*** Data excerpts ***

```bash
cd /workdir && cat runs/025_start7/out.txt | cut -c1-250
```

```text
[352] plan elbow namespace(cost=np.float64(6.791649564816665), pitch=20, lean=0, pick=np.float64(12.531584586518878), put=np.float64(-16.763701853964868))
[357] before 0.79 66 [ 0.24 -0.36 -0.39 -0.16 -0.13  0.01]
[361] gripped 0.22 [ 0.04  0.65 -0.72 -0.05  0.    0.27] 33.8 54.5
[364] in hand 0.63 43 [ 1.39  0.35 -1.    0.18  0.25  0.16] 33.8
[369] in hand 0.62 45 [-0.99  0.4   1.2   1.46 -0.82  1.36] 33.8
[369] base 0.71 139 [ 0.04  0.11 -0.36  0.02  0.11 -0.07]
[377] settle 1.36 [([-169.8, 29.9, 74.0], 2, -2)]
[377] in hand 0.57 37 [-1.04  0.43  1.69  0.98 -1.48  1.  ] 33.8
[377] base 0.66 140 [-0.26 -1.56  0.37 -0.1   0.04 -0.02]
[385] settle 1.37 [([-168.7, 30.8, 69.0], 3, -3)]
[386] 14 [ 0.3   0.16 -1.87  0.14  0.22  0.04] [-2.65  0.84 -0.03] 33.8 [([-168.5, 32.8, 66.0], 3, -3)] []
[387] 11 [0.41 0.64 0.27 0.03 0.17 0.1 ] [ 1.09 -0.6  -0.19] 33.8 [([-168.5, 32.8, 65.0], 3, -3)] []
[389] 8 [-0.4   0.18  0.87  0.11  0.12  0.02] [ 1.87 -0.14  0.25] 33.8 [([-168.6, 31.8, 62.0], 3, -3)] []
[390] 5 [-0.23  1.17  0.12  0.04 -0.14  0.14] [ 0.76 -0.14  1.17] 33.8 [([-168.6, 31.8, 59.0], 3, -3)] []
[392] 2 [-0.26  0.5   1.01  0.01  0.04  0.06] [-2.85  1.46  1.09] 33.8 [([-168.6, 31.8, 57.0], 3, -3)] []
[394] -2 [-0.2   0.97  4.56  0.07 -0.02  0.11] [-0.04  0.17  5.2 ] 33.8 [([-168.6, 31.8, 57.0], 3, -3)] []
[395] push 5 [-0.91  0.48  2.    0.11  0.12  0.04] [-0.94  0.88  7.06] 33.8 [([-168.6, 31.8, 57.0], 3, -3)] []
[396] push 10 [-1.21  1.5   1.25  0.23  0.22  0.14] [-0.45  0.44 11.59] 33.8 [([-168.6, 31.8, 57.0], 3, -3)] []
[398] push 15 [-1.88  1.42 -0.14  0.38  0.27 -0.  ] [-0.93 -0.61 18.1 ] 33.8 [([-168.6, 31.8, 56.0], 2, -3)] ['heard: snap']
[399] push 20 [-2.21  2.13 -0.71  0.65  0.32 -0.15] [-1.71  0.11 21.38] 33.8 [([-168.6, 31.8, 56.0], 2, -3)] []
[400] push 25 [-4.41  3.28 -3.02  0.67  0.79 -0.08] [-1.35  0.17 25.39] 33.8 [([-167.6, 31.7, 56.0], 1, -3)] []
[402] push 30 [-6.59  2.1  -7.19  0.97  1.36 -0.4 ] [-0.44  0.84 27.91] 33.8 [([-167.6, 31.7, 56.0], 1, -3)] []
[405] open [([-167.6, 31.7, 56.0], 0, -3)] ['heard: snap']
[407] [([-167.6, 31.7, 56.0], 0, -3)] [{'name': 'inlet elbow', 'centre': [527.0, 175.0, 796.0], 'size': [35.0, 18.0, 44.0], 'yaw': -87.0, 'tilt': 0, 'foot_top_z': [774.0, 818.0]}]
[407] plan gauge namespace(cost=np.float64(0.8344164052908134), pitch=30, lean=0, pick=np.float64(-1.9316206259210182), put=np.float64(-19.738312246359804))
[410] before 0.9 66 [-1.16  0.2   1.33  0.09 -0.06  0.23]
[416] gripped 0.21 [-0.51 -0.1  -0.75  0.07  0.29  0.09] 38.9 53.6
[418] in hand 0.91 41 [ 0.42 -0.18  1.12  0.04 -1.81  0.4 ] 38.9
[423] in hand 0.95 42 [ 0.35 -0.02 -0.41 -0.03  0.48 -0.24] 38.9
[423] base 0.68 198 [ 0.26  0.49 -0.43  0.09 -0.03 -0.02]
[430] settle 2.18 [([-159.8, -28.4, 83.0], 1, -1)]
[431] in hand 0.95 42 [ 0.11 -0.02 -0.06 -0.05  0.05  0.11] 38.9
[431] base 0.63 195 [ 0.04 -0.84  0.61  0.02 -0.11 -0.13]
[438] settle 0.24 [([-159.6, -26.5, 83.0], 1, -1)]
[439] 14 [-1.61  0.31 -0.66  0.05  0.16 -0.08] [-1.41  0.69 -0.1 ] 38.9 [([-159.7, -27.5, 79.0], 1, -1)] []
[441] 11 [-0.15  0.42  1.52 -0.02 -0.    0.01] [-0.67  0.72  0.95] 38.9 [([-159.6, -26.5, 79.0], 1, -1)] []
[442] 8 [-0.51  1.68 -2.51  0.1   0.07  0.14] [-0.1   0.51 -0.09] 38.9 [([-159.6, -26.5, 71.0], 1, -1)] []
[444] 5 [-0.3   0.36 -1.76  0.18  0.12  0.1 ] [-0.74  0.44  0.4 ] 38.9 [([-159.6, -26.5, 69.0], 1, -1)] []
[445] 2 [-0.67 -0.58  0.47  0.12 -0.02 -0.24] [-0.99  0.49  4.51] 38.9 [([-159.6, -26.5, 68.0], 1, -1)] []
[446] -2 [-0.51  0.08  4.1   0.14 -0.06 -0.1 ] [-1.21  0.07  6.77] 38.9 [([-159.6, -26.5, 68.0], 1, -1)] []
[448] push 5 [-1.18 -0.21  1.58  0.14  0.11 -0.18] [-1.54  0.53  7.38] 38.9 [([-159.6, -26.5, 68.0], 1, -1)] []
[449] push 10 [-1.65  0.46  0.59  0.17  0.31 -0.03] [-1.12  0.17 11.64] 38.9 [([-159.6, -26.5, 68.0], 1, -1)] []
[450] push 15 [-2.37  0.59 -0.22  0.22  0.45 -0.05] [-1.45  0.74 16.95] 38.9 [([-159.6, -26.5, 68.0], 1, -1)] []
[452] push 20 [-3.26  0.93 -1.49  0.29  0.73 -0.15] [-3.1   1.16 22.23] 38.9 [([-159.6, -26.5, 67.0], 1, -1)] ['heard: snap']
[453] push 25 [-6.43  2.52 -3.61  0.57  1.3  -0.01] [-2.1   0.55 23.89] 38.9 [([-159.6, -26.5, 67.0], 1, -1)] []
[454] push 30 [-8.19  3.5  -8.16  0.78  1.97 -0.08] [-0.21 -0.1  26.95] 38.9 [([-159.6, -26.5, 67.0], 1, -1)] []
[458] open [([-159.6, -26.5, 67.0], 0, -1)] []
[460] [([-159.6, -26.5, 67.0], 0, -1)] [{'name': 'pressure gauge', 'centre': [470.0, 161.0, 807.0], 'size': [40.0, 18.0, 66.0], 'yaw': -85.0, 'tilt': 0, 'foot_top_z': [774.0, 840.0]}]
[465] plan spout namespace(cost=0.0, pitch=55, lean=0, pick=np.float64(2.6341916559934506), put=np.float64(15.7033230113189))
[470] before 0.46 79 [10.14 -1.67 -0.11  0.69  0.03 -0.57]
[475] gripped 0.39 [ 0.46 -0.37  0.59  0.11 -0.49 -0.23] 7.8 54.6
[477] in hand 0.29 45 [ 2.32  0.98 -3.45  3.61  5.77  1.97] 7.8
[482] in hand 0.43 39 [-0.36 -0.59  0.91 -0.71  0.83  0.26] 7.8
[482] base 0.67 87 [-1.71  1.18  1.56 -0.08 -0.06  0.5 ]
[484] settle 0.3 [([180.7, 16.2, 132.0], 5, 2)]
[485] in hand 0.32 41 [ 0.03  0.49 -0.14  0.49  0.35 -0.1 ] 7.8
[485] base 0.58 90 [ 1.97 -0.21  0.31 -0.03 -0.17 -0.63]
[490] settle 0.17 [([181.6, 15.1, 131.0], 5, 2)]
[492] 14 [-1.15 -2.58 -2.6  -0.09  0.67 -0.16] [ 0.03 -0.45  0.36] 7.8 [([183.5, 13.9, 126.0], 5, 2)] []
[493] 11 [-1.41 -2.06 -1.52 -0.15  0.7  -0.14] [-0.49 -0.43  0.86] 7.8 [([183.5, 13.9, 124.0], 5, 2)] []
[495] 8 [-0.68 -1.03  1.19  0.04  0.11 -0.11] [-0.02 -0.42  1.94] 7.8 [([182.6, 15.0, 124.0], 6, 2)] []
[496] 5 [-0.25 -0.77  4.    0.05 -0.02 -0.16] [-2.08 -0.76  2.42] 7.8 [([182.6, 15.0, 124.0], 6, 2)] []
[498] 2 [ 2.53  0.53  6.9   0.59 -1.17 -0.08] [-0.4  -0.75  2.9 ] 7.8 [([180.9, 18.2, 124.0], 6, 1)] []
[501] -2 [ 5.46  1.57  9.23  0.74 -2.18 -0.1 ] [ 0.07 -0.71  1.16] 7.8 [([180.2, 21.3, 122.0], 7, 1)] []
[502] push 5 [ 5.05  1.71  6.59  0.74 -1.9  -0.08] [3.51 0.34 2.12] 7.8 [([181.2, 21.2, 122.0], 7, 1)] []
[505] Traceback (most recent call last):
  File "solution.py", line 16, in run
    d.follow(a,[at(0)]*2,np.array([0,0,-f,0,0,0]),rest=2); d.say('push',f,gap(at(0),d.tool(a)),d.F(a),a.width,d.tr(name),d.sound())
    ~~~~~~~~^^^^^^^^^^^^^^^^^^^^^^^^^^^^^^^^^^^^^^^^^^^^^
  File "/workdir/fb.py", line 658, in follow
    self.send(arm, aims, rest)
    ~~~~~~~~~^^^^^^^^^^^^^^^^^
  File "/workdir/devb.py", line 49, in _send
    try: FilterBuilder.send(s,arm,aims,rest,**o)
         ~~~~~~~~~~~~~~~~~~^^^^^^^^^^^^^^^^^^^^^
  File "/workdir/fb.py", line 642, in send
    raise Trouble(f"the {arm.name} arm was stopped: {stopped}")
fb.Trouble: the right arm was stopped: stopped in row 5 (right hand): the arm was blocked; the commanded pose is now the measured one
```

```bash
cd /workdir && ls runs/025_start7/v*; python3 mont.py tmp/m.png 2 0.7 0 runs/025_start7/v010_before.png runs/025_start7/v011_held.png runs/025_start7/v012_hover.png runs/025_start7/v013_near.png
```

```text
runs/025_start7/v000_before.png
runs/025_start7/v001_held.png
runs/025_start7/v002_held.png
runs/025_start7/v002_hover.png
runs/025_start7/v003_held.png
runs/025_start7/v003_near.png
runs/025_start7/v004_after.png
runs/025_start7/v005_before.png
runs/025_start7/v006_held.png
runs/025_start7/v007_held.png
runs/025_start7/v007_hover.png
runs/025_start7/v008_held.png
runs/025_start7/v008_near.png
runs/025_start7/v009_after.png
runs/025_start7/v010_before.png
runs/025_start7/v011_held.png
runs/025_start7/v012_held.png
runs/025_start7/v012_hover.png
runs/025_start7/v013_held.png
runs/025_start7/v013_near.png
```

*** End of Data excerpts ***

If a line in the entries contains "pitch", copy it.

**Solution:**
[352] plan elbow namespace(cost=np.float64(6.791649564816665), pitch=20, lean=0, pick=np.float64(12.531584586518878), put=np.float64(-16.763701853964868))
[407] plan gauge namespace(cost=np.float64(0.8344164052908134), pitch=30, lean=0, pick=np.float64(-1.9316206259210182), put=np.float64(-19.738312246359804))
[465] plan spout namespace(cost=0.0, pitch=55, lean=0, pick=np.float64(2.6341916559934506), put=np.float64(15.7033230113189))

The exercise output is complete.